Earth's Interior: How Hot Is It? PDF

Summary

This document provides an overview of the Earth's interior, including its layers, composition, and the sources of internal heat. It details how scientists explore and study the interior, highlighting the importance of understanding the heat sources such as primordial heat, gravitational release, and radiogenic heat.

Full Transcript

# EARTH'S INTERIOR

## How hot is the Earth's Interior?

The table below will help you visualize and understand the composition and structure of the Earth's interior.

It provides you scientific knowledge that will help you describe the different layers of the Earth as well as understand their characteristics.

| Layer | Thickness | Density (g/cm³) | Temperature (°C) | Composition |
|--------------|-----------|-----------------|-------------------|------------------------------|
| Inner Core | 1255 km | 12.6-13 | 4760 | Solid Fe & Ni |
| Outer Core | 2220 km | 10-12 | 3871 | Liquid Fe & Ni |
| Mantle | 2900 km | 3.3-5.7 | 1260-3000 | Fe, Mg & Si |
| Crust | 38.5 km (ave) | 3.1 (oceanic) | 870 | O2, Si, Al, Fe, Ca, Na, K, Mg |

Scientists tried to explore and study the interior of the Earth. Yet, until today, there are no mechanical probes or actual explorations done to totally discover the deepest region of the Earth.

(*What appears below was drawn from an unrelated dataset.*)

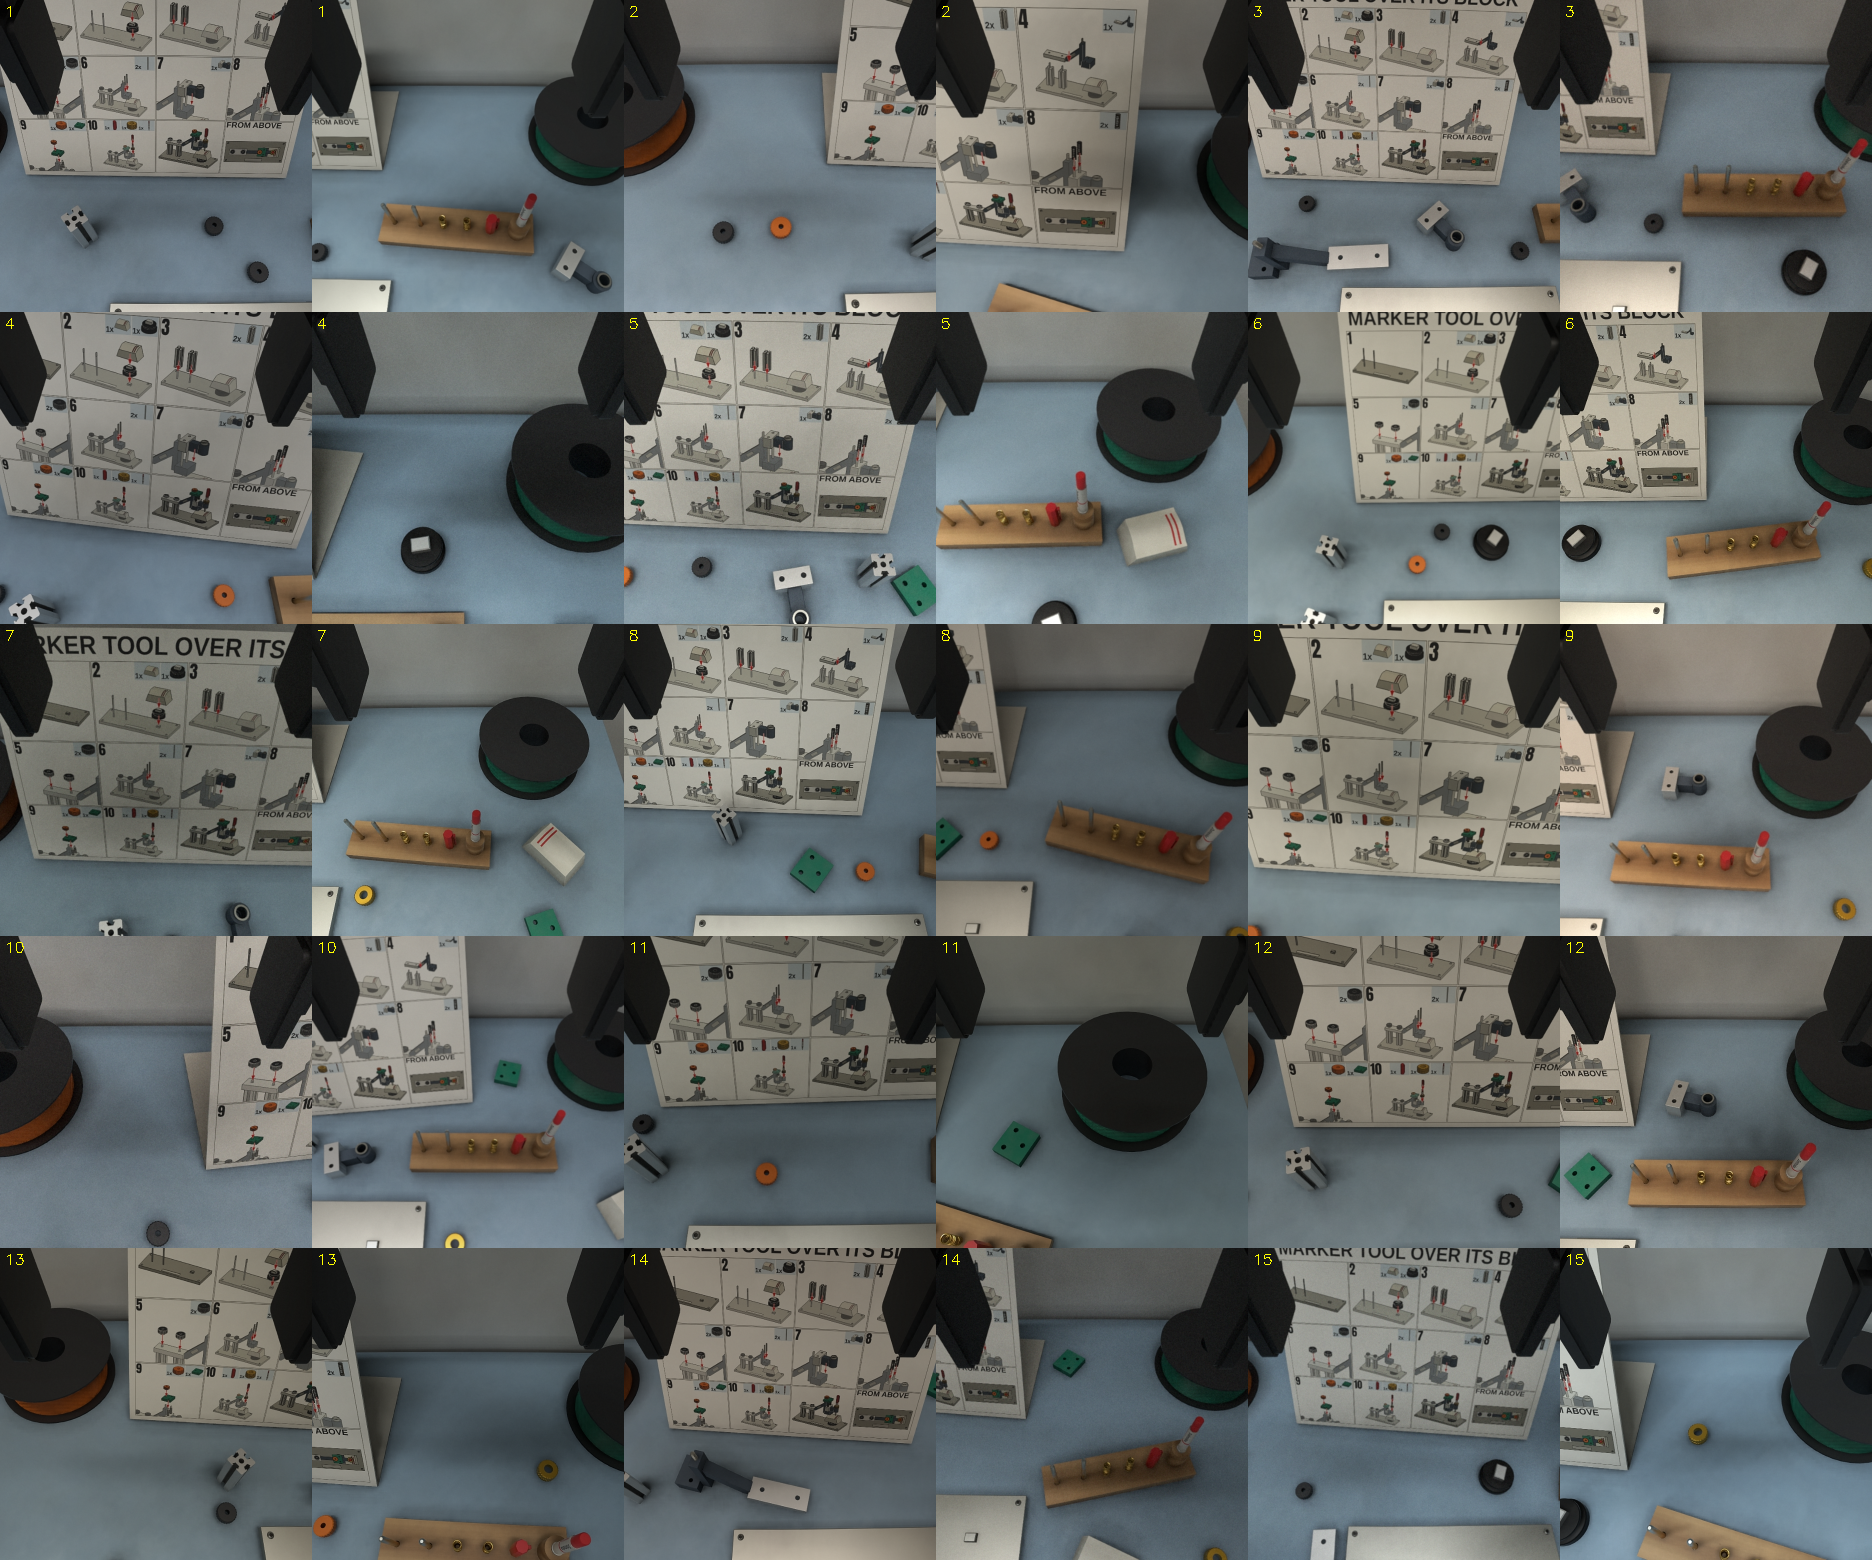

We will explore and dig into the interiors of the Earth from the outer most layer which is the crust, then the mantle and finally the core-outer core and inner core. Out from these layers, you will try to discover how heat inside the planet is produced and its importance to the existence of all living beings.

## Sources of Earth's Internal Heat

Convection is one of the reasons of the heat in the earth's interior. The process tells us that the heat in the earth's internal is redistributed. The less dense material rises and more dense material sinks. Convection occurs at the upper mantle where hot rock rises and slightly cooler rock sinks.

The heat driving mantle convection has three main sources namely:

1. **Primordial Heat**
The general term for the heat imparted to a planetary body by the processes of its formation and differentiation. It has three major components:
* **Accretional Heat**: This is the heat generated by the conversion of the kinetic energy of impacting bodies to thermal energy. It is concentrated at the surface.
* **Gravitational Release**: The gravitational potential of dense materials is converted to heat during differentiation. As iron, for example, "falls" to the center of the differentiating body, its movement gives rise to friction that releases heat according to the formula: Energy E = GMm/r, where G is the gravitational constant, M and m are mass, and r is distance from the center. Thus, once the heat of accretion gets differentiation going, it causes a positive feedback with the heat of gravitational release, releasing more heat.
* **Frictional Heating caused by denser core material sinking to the center of the planet.** The descent of dense iron-rich material from the core to the center of the Earth creates heat.
2. **Radiogenic Heat**: the heat given off when radioactive elements in the earth's interior decay. A decisive role is played by the long-lived radioactive isotopes uranium-235 (235U), uranium-238 (238U), potassium-40 (40K), and thorium-232 (232Th) in Earth's mantle are the primary source of radioactivity. The amount of these elements in the earth is usually estimated according to the content of meteorites, based on the assumed similarity of the composition of meteorites to the composition of the earth's mantle and core.
3. **Tidal Friction**: one last ongoing source of planetary heat comes from tidal forces. We have discussed the nature of tides already, but not their effect on objects that experience them. In a nutshell: Whenever a tidal bulge is raised, frictional heat is generated. If a large bulge is being raised in solid material, considerable frictional heating results.